Hindustan Petroleum Corp (HPCL) on August 7 reported a 53 percent drop in June quarter net profit mainly due to inventory losses caused by fall in oil prices and decline in refinery margins. Net profit slipped to Rs 811 crore in April-June as compared to Rs 1,719 crore a year back, the company's Chairman and Managing Director Mukesh K Surana told reporters here.
"The decrease in profit is due to sharp decline in crude prices in the month of May and June 2019 leading to inventory loses both at refinery and marketing, and also lower average cracks for all products except for LPG and fuel oil," he said.
Also, there was reduced throughput at refineries due to planned shutdown which impacted profits.
HPCL earned $0.75 on turning every barrel of crude oil into fuel in Q1 of the current fiscal as compared to $7.15 per barrel gross refining margin (GRM) earlier, he said.
Sales increased marginally to Rs 74,530 crore in April-June as against Rs 72,923 crore turnover a year back.
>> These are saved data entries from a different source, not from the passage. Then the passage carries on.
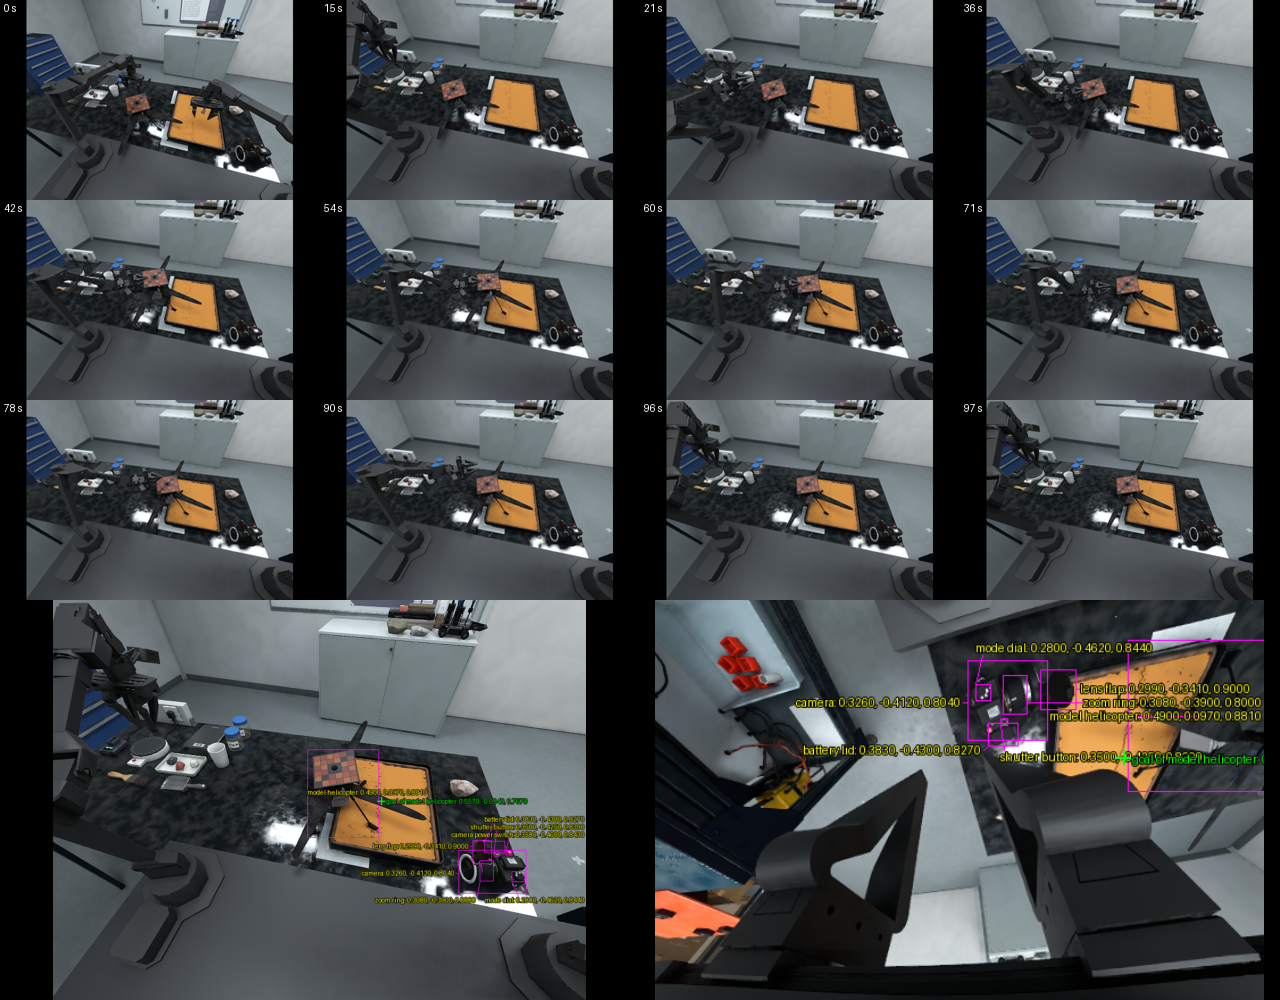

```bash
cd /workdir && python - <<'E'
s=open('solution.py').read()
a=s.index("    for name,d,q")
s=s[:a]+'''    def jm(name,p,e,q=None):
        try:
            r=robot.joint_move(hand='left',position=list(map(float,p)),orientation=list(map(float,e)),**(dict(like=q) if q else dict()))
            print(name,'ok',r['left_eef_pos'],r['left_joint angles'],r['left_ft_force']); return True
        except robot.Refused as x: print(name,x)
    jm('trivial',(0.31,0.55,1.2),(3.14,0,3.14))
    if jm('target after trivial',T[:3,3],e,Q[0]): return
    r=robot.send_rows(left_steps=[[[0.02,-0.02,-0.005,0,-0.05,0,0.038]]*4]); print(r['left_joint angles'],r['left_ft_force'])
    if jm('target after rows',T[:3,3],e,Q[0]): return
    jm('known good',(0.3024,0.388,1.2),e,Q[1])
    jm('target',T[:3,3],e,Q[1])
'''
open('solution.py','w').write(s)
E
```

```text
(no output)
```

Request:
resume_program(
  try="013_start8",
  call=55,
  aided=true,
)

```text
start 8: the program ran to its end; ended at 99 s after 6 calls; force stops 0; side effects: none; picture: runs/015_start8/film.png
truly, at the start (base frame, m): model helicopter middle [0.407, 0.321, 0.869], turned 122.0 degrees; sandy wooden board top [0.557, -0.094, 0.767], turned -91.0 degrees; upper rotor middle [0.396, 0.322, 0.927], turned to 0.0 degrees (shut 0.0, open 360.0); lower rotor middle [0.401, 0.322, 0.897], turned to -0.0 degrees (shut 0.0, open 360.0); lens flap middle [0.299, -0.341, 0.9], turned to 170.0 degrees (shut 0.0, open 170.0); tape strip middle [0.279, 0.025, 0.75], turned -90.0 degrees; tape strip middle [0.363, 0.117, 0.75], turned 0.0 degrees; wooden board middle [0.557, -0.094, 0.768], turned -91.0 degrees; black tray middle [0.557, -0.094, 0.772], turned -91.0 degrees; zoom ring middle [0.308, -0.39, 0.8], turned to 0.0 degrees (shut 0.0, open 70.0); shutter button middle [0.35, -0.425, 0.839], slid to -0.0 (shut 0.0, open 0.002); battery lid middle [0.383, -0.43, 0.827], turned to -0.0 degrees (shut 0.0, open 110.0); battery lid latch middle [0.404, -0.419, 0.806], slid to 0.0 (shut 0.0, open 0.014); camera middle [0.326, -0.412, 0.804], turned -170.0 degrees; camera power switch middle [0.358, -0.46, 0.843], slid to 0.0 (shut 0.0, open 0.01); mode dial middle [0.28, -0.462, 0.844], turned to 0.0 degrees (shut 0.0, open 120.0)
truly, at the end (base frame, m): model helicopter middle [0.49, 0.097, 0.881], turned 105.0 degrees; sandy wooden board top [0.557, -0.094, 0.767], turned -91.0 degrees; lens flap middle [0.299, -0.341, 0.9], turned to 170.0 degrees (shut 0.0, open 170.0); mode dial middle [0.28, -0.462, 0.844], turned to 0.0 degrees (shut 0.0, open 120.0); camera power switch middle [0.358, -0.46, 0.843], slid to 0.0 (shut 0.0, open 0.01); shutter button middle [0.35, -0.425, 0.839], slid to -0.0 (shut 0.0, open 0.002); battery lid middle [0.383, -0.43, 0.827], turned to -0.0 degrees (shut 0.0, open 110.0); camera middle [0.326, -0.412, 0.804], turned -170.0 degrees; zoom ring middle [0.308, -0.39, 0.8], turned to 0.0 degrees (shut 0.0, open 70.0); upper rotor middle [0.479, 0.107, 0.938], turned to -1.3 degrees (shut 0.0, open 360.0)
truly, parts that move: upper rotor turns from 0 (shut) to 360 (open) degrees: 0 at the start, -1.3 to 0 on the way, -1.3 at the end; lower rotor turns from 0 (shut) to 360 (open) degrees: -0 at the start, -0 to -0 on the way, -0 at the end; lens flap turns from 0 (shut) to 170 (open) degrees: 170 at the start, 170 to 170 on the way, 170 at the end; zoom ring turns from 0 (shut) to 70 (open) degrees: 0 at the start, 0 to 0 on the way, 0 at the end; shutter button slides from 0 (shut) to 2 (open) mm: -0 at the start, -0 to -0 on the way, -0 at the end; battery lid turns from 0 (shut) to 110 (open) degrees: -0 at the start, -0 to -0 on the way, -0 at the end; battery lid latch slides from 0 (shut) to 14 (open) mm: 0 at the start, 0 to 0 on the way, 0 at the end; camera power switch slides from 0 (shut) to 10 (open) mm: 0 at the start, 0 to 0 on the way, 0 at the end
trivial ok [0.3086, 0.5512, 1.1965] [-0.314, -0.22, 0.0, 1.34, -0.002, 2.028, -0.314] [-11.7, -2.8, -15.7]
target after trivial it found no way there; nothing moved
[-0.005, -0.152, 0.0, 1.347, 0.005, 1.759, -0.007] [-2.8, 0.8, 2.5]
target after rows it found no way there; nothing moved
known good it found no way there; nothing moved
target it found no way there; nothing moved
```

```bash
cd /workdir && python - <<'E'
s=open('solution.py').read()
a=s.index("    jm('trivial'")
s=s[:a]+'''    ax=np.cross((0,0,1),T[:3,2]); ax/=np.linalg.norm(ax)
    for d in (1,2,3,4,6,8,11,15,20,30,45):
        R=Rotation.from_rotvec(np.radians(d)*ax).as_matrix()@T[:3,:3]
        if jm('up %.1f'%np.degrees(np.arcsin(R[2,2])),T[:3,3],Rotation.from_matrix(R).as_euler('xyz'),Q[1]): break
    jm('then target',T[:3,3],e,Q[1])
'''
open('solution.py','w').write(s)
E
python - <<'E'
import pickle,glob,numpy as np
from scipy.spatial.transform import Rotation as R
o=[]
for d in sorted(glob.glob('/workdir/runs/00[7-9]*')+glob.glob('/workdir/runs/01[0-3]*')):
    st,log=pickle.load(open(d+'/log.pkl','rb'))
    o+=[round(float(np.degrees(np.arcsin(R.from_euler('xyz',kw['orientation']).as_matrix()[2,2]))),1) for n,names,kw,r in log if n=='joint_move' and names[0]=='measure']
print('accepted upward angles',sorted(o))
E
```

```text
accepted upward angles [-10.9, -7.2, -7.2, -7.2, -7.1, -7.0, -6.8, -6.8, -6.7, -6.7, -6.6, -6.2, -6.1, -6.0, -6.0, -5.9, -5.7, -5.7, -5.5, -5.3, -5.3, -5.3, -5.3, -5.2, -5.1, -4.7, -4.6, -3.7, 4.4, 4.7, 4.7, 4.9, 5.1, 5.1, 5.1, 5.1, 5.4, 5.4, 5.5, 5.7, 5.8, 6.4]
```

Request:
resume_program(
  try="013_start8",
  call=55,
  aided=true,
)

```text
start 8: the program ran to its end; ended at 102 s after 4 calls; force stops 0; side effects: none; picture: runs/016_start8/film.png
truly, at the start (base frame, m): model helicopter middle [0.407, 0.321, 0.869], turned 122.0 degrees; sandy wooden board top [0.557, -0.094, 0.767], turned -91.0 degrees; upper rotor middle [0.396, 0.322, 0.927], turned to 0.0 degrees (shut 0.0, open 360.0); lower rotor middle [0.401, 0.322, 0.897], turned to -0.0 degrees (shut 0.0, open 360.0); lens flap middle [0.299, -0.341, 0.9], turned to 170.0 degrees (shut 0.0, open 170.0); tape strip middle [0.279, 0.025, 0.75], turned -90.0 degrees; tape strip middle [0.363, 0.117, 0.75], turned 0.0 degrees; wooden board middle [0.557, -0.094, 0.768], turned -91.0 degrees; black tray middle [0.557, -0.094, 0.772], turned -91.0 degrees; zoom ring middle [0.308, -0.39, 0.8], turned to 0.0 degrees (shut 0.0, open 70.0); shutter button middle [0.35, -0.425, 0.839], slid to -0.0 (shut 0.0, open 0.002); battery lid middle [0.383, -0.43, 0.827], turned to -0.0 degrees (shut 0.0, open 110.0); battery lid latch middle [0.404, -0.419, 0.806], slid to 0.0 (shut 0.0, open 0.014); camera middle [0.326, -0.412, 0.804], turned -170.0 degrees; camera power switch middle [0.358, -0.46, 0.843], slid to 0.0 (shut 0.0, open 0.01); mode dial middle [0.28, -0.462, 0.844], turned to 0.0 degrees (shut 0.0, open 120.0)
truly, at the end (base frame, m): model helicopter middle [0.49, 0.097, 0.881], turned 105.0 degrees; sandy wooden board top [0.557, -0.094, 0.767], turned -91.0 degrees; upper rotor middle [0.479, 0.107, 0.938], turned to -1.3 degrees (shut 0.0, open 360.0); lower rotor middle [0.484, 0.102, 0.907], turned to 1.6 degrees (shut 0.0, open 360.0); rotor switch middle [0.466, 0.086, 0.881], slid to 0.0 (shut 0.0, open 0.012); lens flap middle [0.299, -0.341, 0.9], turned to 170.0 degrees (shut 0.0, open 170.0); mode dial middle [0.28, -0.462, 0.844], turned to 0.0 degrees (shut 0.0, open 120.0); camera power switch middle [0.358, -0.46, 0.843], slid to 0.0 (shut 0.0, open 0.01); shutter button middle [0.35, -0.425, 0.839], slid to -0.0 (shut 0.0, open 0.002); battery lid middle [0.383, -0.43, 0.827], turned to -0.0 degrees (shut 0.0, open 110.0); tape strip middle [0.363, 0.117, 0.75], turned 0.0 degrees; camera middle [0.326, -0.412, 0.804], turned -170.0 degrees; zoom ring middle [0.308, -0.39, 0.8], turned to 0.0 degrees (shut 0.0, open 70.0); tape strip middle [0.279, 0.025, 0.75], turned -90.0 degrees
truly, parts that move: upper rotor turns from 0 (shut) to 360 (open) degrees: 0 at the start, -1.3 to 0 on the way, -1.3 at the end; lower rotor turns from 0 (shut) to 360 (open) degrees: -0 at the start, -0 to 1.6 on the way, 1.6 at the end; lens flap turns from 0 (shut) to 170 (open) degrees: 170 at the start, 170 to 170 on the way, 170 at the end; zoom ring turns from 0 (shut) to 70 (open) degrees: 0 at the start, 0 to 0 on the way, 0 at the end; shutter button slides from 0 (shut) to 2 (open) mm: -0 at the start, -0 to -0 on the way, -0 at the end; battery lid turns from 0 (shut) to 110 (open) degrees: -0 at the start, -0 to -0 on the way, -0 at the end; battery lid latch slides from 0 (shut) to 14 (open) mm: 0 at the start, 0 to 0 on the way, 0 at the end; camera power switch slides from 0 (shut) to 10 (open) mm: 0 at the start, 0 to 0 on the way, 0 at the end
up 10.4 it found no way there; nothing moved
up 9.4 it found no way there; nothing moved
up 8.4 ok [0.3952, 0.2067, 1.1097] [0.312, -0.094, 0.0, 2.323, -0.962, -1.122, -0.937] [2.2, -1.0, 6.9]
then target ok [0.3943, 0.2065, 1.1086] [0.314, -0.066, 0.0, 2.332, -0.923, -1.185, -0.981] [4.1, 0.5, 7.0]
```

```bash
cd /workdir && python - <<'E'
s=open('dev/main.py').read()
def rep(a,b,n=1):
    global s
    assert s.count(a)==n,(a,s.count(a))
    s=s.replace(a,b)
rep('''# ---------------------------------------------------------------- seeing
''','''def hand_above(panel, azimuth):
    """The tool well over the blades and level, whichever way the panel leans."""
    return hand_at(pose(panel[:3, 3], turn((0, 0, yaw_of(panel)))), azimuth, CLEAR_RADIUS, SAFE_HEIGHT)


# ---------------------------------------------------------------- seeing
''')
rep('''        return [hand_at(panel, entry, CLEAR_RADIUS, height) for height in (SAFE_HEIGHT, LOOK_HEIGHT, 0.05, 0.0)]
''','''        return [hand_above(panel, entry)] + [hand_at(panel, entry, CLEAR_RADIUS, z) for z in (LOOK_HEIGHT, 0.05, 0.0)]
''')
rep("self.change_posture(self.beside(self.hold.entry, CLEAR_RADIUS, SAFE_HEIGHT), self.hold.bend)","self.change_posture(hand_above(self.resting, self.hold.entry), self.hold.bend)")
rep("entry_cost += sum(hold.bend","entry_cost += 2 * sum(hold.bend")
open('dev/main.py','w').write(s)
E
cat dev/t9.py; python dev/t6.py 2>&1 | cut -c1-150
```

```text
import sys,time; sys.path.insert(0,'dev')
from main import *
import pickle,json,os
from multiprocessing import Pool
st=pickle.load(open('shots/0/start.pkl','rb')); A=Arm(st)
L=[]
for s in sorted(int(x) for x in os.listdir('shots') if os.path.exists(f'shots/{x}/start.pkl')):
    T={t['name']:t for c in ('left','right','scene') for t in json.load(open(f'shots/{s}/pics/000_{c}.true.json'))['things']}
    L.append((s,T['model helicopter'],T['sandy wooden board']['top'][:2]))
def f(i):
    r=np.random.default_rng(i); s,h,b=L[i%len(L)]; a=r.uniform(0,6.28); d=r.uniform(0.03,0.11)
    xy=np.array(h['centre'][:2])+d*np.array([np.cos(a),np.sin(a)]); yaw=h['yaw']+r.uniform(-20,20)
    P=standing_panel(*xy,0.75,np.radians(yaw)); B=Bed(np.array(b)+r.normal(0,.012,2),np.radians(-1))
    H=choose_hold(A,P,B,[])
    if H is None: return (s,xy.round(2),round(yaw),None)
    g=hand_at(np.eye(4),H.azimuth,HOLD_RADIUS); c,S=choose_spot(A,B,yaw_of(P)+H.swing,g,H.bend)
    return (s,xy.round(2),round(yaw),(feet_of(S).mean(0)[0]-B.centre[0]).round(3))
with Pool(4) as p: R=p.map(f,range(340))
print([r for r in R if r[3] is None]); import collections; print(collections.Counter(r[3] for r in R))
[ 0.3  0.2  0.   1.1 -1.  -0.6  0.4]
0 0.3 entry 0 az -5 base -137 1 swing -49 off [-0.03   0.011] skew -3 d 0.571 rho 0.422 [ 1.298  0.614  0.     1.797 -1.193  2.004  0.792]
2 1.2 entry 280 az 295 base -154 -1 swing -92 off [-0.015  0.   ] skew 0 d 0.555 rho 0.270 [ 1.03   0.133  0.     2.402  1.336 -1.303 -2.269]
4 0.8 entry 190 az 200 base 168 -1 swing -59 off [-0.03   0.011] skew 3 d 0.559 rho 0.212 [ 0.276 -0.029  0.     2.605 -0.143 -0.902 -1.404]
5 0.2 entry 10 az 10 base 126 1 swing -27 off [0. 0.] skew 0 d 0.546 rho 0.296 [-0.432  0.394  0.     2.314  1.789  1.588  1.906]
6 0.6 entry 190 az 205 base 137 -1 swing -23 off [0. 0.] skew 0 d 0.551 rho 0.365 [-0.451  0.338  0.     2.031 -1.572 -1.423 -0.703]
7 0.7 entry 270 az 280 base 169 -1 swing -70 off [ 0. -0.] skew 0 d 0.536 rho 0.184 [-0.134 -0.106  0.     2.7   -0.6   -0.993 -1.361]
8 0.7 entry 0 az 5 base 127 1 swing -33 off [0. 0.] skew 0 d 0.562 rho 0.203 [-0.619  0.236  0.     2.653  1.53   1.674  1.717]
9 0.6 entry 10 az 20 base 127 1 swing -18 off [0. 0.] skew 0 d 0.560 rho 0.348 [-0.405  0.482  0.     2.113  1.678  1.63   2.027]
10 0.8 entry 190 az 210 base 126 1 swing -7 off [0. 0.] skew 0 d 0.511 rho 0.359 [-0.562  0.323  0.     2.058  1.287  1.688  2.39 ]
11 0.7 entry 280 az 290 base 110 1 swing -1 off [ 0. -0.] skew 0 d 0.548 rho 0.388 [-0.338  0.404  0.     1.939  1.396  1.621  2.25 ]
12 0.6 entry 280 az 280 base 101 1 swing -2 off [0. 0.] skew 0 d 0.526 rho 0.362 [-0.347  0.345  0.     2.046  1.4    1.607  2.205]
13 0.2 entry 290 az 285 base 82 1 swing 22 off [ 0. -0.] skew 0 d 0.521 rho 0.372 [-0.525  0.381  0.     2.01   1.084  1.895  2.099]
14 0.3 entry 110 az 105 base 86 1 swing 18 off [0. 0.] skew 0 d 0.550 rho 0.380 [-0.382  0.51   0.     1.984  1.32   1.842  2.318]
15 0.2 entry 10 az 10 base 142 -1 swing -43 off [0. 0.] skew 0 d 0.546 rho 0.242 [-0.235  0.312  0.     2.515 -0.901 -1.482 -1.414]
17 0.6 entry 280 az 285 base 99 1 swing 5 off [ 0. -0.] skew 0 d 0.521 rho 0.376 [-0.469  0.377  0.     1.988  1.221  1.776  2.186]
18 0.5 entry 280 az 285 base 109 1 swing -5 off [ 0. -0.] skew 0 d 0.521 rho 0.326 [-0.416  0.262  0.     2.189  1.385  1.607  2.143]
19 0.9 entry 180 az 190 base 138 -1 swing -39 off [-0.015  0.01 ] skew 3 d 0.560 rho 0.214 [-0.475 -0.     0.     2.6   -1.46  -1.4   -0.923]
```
During April-June, HPCL fuel sales grew 1.7 percent to 9.82 million tonnes. Petrol sales increased 8.4 percent while diesel sales rose 1.7 percent.
"The GRM were lower because of shutdown taken at our refineries," he said.
Surana said HPCL suffered an inventory loss of Rs 535 crore in Q1 as compared to an inventory gain of Rs 2,332 crore a year back.